College of Environmental Science and Engineering, Key Laboratory of Environmental Biology and Pollution Control, Hunan University, Ministry of Education, Changsha 410082, PR China; Greater Bay Area Institute for Innovation, Hunan University, Guangzhou 511300, Guangdong Province, PR China; Shenzhen Institute, Hunan University, Shenzhen, 518000, PR China.
College of Environmental Science and Engineering, Key Laboratory of Environmental Biology and Pollution Control, Hunan University, Ministry of Education, Changsha 410082, PR China; Greater Bay Area Institute for Innovation, Hunan University, Guangzhou 511300, Guangdong Province, PR China; Shenzhen Institute, Hunan University, Shenzhen, 518000, PR China.
Sci Total Environ. 2024 Dec 15;956:177142. doi: 10.1016/j.scitotenv.2024.177142. Epub 2024 Nov 4.

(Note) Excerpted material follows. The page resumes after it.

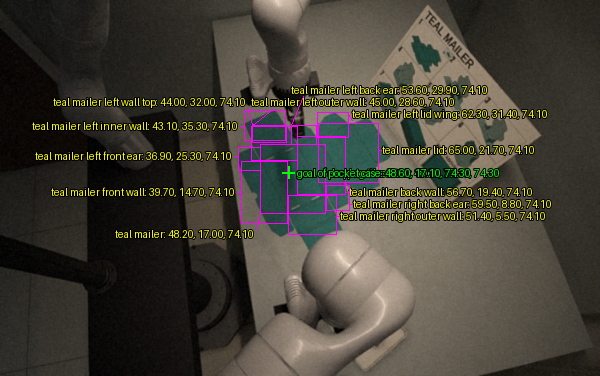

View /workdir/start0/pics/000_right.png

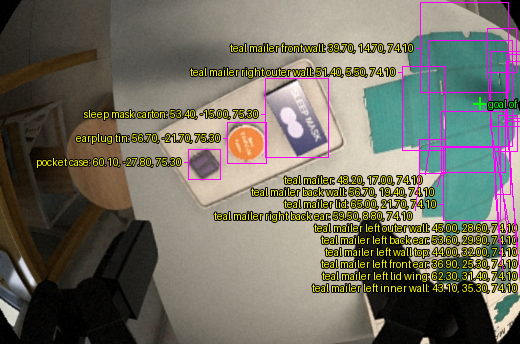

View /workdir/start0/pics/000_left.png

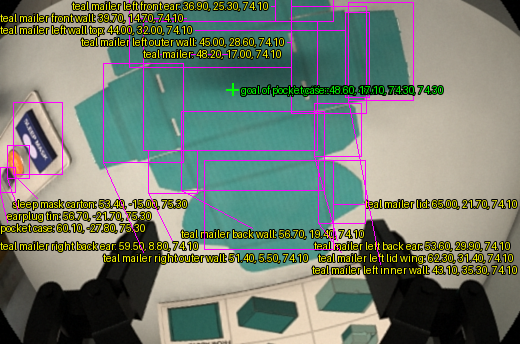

Lots of studies on eutrophication, but there is a lack of comprehensive research on the repair of multiple forms of nitrogen and phosphorus under combined heavy metals (HMs) pollution. This work investigated the various forms of nitrogen and phosphorus in the water-sediment systems of eutrophic lakes with the application of biochar, Effective Microorganisms (EMs) and microplastics, aiming to deliberate the repair behavior of multiple forms of nitrogen/phosphorus and the integrated repairment of these nutrients and HMs in different remediations. For amended-groups, the application of biochar-supported EMs (BE) achieved the most desirable remediation for removing nitrogen, phosphorus and HMs in water and improved their stability in sediment due to the improved microbial activity and the developed biofilm system created by biochar. The addition of aging microplastics (MP) obviously reduced the systematic levels of nitrogen, phosphorus and HMs due to the stimulation of microbial activity and the adsorption of biofilm/EPS, but its high movability also increased the Fe(II) and S(-II) levels and the pollutants' ecological risks in sediment. The co-application of BE and MP (MBE) destroyed the ecosystem and decreased the removal of nitrogen and phosphorus, while greatly removing HMs by the superfluous biofilms/EPS. The application of biochar (BC) preferentially adsorbed and degraded dissolved nitrogen and phosphorus, releasing HMs into water. From these amended-groups, it's also knew that the removal of nitrogen and phosphorus mainly came from the degradation/assimilation of NH-N, SRP and dissolved matters, particularly those molecular weight below 3 kDa; the higher removal of phosphorus than nitrogen was attributed to the coprecipitation of Fe-S-P hydroxides and the adsorption of particulates; however, the colloidal (3-100 kDa) nitrogen and phosphorus had low accessibility and bioavailability, and it also showed the competitive adsorption with colloidal HMs, causing their relatively low removal in water. This study provides insight into the comprehensive repair of nitrogen, phosphorus and HMs in various forms by biochar-immobilized microbes and the influence of microplastics on nutrients and HMs in eutrophic lakes.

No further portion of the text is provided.